Comment situez-vous le positionnement de l’entreprise face à la notion de responsabilité sociale?
C’est l’avènement d’une nouvelle réalité, avec une double facette : celle du marché, c’est-à-dire le consommateur, et celle liée à l’entreprise avec la notion de compétitivité. La dimension marché, c’est l’avènement d’une nouvelle génération de consommateurs qui sont de plus en plus exigeants par rapport à des domaines plus ou moins nouveaux à l’entreprise : les droit Humains essentiellement et les normes sociales et sanitaires. Cette nouvelle génération de consommateurs est plus attentive, non seulement à la qualité et au prix des biens qu’elle souhaite acquérir, mais aussi et surtout à la façon dont ces produits sont fabriqués : y a t-il un respect du travail décent, de la législation de travail ? En somme, y a-t-il respect des normes sociales et environnementales ? Et tout cela installe de facto l’entreprise dans le périmètre de responsabilité sociale et environnementale.
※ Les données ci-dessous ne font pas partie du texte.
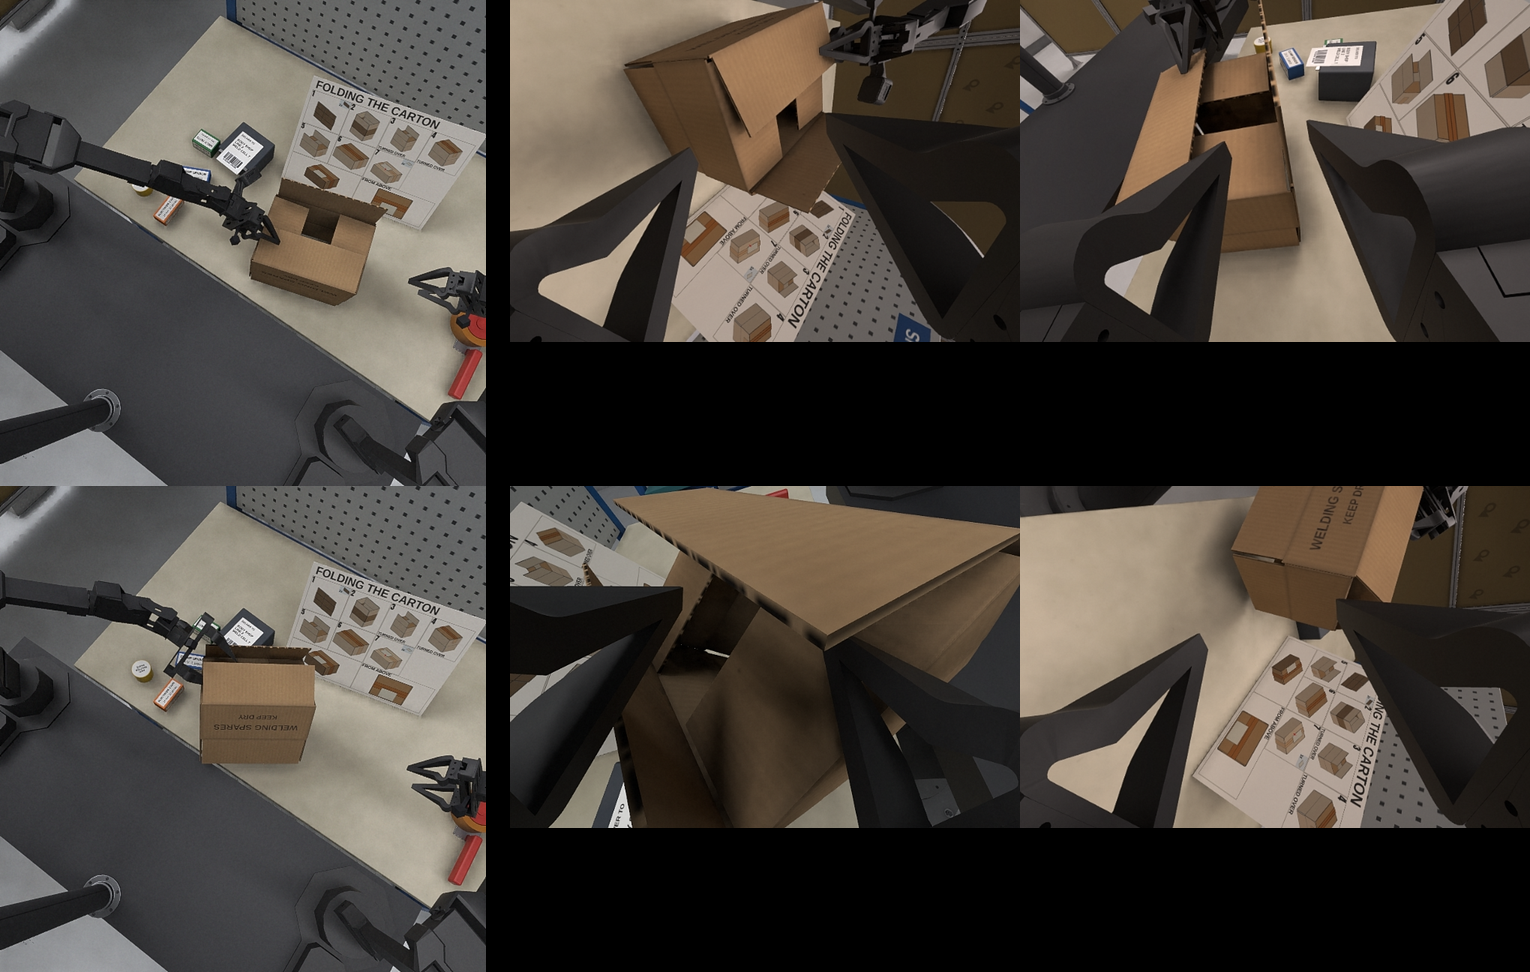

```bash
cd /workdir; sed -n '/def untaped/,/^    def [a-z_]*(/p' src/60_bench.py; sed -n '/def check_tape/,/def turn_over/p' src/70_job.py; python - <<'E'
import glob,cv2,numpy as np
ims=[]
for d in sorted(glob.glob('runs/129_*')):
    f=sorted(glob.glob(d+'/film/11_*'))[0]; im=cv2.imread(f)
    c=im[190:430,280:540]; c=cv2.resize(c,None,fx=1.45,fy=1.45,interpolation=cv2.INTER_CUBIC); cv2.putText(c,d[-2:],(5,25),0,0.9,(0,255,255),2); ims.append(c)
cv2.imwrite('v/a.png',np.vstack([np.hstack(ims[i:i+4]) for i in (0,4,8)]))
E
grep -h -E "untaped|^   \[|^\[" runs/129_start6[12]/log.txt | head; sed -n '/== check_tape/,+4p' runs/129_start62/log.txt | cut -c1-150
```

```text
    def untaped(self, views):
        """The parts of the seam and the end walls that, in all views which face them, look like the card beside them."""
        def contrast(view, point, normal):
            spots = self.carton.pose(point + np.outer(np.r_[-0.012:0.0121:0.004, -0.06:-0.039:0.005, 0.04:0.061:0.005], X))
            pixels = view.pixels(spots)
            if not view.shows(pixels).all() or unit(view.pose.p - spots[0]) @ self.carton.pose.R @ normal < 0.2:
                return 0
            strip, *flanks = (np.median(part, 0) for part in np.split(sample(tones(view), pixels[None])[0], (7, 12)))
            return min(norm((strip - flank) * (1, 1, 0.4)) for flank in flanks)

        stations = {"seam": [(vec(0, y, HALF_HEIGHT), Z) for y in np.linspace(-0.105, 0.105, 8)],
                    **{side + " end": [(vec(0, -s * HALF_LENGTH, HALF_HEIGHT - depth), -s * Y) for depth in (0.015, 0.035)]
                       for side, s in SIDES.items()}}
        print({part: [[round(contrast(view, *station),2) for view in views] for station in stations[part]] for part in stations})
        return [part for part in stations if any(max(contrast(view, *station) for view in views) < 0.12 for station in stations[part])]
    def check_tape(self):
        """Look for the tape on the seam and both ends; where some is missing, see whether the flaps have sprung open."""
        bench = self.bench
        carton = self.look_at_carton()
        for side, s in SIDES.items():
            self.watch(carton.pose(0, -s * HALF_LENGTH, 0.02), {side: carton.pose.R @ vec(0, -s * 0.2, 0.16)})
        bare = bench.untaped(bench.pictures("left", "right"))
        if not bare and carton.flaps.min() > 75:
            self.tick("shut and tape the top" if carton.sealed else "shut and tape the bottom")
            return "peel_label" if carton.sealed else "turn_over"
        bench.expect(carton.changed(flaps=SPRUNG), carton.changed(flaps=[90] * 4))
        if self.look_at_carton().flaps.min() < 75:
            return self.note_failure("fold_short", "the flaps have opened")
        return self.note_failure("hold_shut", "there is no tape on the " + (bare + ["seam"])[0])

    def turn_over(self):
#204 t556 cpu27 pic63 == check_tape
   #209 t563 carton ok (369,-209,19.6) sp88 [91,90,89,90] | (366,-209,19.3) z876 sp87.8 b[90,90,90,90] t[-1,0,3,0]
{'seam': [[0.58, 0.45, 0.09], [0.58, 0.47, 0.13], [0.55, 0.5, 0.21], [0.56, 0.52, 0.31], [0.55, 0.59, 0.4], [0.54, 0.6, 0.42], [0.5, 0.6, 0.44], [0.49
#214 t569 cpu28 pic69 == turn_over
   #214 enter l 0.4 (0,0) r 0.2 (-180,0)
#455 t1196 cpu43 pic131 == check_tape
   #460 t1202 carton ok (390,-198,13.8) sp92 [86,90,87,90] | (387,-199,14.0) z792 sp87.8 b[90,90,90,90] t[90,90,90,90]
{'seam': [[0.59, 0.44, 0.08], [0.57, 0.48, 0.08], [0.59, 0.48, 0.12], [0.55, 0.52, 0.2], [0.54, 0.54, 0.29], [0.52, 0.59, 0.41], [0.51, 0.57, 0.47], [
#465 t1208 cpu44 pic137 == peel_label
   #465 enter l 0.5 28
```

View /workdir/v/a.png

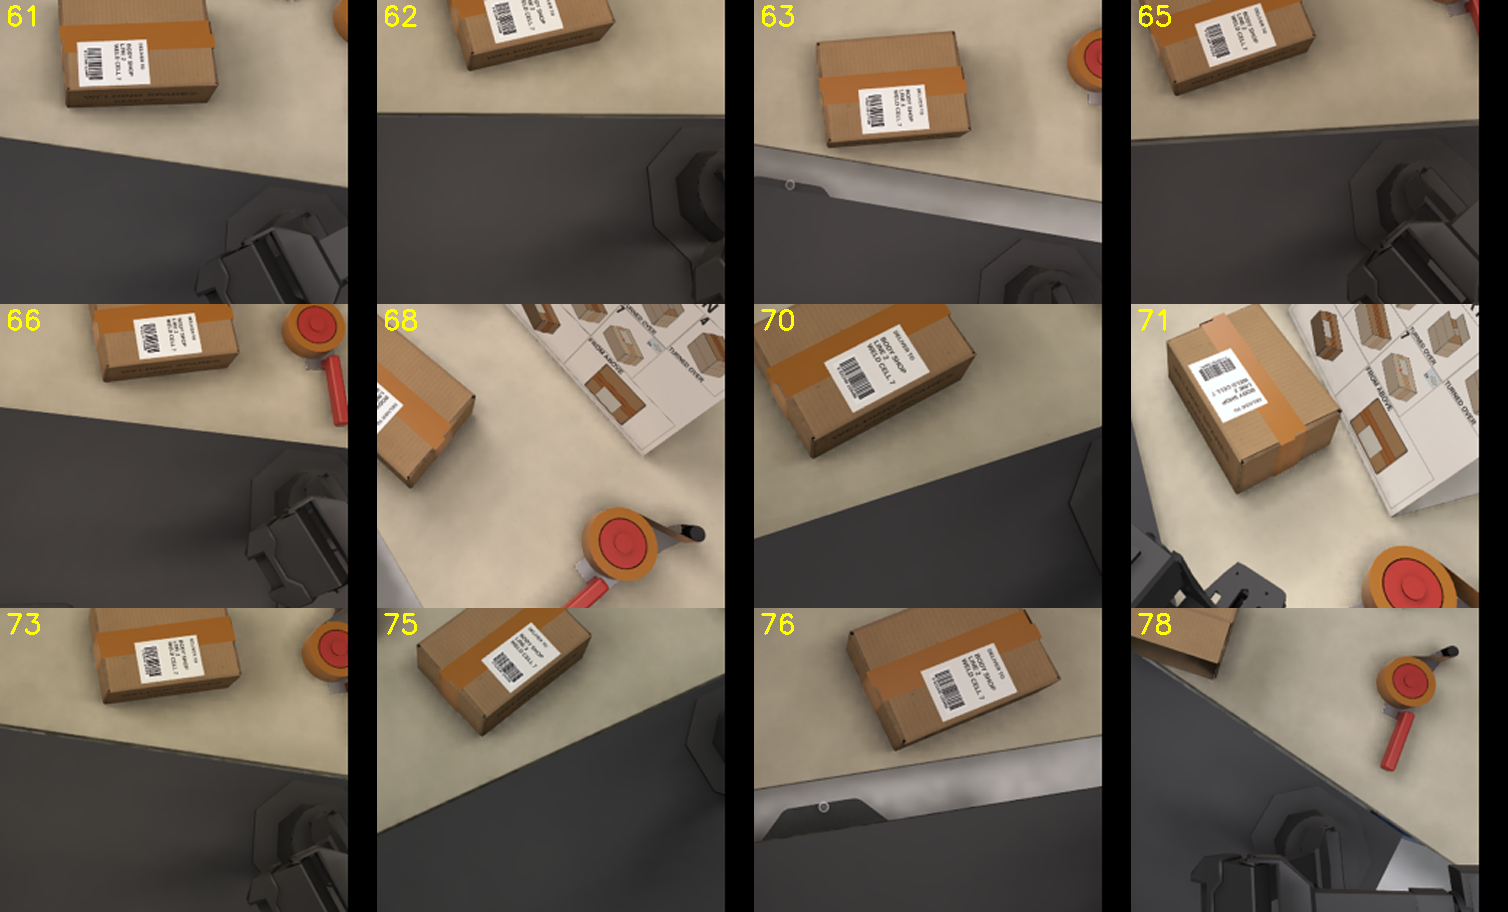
C’est donc une exigence, voire la normalité. La normalité en termes de consommation c’est de respecter des exigences qui sont à la fois de nature juridique, sociale et environnementale. Ça c’est du côté marché. Du coté du producteur, c’est -à-dire de l’entreprise, cette dimension marché a imposé et a complètement changé les déterminants de la compétitivité : les normes sociales, environnementales, sanitaires et tout les droits fondamentaux deviennent désormais déterminants de compétitivité pour les entreprises. La responsabilité sociale et environnementale de l’entreprise n’est pas un discours, mais une exigence à la fois de la survie et de compétitivité. Il faut voir dans tout cela l’expression d’un nouveau modèle économique. Le Maroc doit s’inscrire dans cette dynamique, parce qu’il est lié avec des accords de libre-échange qui imposent l’adoption de ces normes. Nos entreprises doivent s’y inscrire si elles veulent continuer à être performantes aussi bien au niveau du marché intérieur qu’au niveau du marché mondial.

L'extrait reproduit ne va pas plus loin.